We have many more people who already had some connection with the CET on LinkedIn. Purely from a content perspective, we carry the more advanced content there. You already slightly assume that the audience knows the CET and specific terms and codes, and you can then communicate on that language level. Whereas Instagram, of course, is a little bit easier, a little bit more introductory.

And then there’s our child Facebook. Where can we start there? We differentiate the content primarily between Instagram, raising awareness of the topic, and Linkedin – deeper insights into the respective issues. And then see, okay, if we’re more likely to duplicate that for Facebook after all, because then the effort isn’t worth it because the organic reach on Facebook is minimal.

What would Enis recommend as a starting point for social media?

You should first take a step back and look at the big picture. You should think very clearly, why am I on social media in the first place? What do I even want to accomplish with it? Social media is not necessary for everyone. Sensitivity to it has been sharpened a bit, but it was just been a student job in the past. Here, go ahead, and post on social media. You’re already doing that. It’s clear that this gives away a lot of potentials, that you’re just there because everyone else is there.

I would take a step back to get the big picture because I should understand why I am doing this whole thing? What do I want to accomplish with this? Do I want to sell a product through social media? Then the approach is entirely different than if I want to appear as a personality on social media and create a digital image of myself.

For example, whether it’s for an extroverted person or a professionally super accomplished person who appears as a coach or a mentor on Instagram.

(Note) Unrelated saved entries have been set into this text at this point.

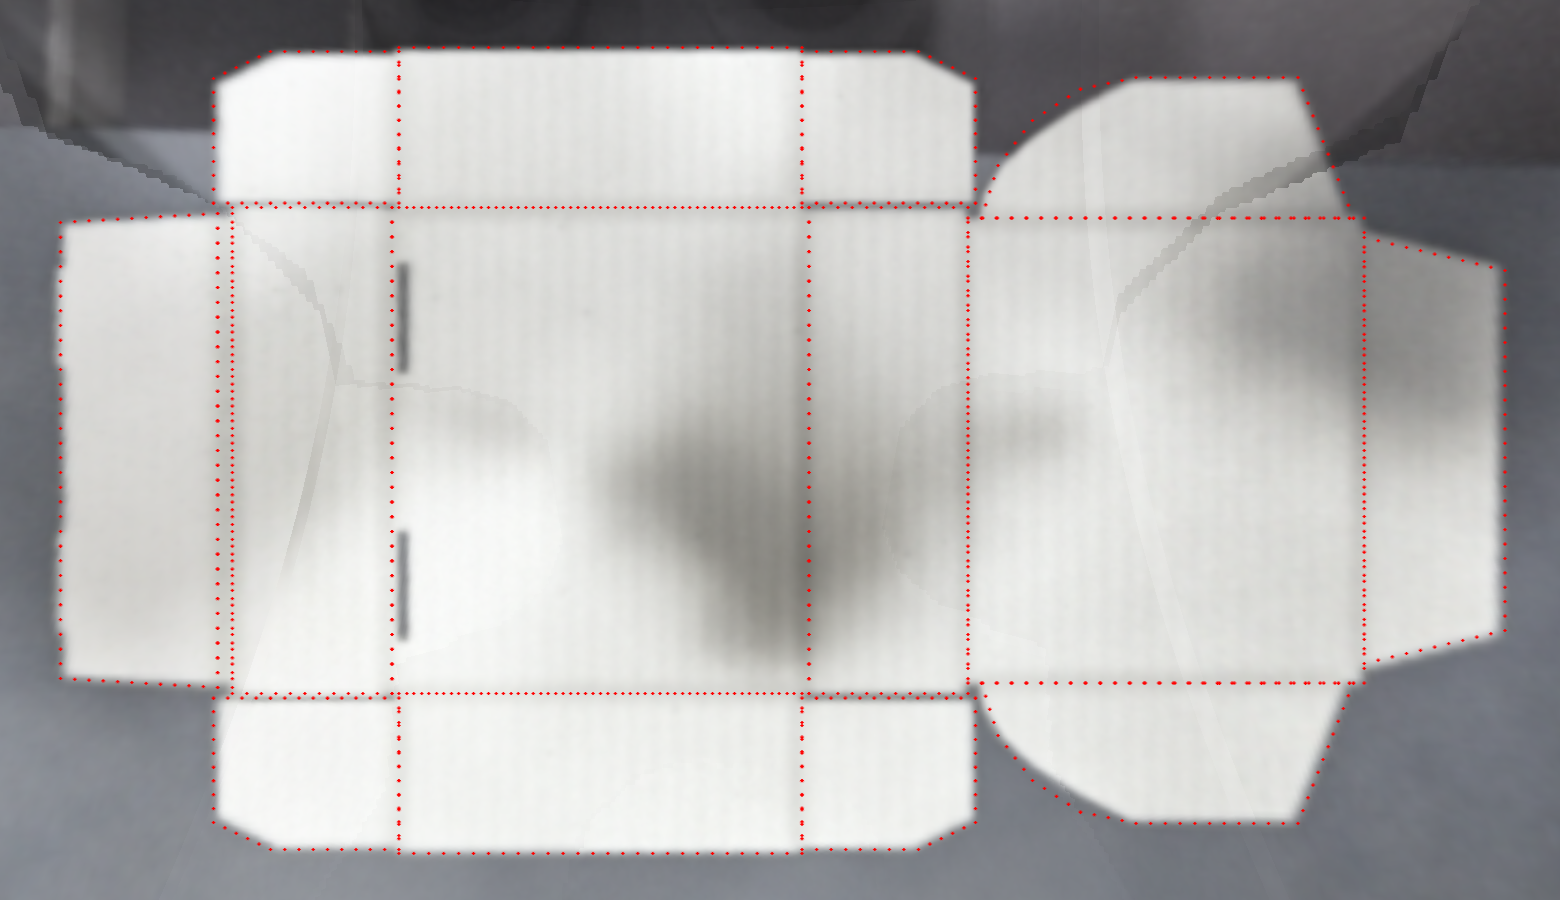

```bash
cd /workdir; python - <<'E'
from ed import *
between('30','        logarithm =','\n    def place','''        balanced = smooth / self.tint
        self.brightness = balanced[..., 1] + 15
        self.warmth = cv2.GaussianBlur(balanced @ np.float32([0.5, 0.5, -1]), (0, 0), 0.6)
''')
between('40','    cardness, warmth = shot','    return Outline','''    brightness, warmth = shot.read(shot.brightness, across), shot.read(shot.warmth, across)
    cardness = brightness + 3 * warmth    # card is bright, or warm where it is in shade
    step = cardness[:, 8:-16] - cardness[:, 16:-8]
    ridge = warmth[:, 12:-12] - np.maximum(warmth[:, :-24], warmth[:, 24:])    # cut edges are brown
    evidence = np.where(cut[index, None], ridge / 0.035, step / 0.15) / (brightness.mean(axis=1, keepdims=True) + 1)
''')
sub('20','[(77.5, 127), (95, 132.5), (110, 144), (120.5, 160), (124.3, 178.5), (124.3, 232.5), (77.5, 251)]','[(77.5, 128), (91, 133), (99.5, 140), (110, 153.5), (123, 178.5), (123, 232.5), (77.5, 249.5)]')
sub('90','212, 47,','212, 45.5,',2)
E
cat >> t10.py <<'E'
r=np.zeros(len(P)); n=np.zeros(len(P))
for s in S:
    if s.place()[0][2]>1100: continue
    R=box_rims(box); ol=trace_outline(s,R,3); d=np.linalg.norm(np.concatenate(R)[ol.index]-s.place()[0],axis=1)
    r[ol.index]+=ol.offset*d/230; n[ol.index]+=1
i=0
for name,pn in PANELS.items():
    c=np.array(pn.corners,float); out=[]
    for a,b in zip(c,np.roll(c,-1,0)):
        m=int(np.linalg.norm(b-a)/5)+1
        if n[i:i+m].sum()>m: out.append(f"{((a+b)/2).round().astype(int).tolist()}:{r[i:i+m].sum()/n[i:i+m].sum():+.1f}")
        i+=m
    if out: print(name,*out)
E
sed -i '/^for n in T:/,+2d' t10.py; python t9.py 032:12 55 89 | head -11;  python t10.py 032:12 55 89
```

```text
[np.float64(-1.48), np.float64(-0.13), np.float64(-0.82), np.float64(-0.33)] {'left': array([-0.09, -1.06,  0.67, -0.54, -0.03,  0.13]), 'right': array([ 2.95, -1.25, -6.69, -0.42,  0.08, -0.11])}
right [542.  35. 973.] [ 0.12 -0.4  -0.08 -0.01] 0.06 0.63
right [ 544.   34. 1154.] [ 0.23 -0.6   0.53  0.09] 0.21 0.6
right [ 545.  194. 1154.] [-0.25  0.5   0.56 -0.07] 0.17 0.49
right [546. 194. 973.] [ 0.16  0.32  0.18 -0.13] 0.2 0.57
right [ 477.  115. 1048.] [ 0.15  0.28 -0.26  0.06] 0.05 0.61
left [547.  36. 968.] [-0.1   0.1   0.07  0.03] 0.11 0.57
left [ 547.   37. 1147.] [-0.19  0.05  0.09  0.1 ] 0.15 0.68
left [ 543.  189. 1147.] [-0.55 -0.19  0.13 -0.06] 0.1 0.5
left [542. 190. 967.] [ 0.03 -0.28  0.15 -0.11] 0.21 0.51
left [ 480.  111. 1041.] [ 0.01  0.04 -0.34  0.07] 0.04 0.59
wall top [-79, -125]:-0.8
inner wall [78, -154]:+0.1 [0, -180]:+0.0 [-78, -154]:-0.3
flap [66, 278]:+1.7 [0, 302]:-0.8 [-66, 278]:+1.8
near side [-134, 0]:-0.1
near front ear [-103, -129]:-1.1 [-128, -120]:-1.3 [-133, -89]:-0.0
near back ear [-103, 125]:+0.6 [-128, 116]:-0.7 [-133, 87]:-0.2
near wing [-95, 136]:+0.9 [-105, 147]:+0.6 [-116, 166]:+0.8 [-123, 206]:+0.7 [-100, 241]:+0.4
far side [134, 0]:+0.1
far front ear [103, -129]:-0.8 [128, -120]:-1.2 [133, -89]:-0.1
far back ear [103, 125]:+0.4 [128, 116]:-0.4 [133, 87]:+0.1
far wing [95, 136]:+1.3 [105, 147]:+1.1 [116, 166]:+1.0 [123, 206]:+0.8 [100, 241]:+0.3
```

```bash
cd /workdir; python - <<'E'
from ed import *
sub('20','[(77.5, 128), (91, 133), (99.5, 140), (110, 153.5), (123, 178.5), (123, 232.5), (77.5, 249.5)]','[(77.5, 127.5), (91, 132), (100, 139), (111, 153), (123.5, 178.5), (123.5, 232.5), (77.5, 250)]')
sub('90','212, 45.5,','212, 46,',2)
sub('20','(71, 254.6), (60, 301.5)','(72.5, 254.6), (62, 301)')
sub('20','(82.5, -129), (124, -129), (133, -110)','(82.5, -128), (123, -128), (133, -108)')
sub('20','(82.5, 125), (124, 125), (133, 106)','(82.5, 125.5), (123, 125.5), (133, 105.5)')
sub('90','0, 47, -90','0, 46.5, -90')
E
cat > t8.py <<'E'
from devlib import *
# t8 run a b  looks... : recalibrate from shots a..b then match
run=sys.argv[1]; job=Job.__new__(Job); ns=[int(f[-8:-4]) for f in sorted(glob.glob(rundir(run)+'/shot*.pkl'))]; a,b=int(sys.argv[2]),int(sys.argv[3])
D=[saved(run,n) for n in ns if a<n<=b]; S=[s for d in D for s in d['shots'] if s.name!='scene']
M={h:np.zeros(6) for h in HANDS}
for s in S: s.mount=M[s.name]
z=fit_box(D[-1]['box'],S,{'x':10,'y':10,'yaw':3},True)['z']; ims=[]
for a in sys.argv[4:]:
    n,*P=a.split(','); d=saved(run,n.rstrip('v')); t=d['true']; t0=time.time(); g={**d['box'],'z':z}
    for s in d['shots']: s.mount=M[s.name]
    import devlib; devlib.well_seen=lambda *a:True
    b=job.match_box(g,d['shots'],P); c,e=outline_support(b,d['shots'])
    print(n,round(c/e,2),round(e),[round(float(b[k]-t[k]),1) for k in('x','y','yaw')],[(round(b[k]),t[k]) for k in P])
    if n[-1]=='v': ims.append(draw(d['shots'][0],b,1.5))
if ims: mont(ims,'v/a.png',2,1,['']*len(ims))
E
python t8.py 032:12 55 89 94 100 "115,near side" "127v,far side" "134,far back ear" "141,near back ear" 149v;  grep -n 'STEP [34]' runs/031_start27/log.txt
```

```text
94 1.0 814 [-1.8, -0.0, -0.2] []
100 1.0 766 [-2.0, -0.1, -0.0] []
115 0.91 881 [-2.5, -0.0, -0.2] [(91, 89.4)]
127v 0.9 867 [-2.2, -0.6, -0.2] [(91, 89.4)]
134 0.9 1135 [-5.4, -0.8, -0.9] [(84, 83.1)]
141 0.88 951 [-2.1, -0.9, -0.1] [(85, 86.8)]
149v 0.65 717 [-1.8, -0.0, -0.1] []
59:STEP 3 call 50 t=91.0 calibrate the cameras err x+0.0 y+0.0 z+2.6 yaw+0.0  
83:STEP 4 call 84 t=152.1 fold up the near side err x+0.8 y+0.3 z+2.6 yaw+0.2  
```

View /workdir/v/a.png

Once I’ve defined my goals, the second step is to understand how these artificial person talks, how they appear, how they communicate, and what linguistic devices they use, for example, to reflect the goals. That’s also something super important. If I want to build an extroverted personality or some crazy brand, I can’t just communicate factually. Then, I have to share correctly in the field accordingly. That’s where it goes in the branding direction.

When I’m at the beginning, I mentioned this at the beginning, applying my five-five rule: Five huge brands active in the field. Then I can look at the American market and how the big brands are doing there. And then five niche accounts, how they are doing. The same applies to both LinkedIn and Instagram. And then I get inspired by the content.

And sustained posting is super important. If I set a goal to post three times a day or if it’s only three times a week now. If I don’t follow that and I’m steady posting content, and I don’t let that get me down too, I have a community of three people at the beginning, consisting of my aunt, my best friend, and my girlfriend.

That continuity is what builds a community. The continuous posting, even if I only have a tiny community initially. Because people get on my account and already find 20 posts there and think there is an active person behind it. Who also posts content in specific periods. I might be more inclined to follow the account than if I only find two posts there from 2019 and 2021.

So get inspired, continuity, and definitely, set obvious goals beforehand. And sit back once, think about the purpose for what I am doing all this work? What do I want to achieve in the first place? Does this even fit with my entrepreneurial goals?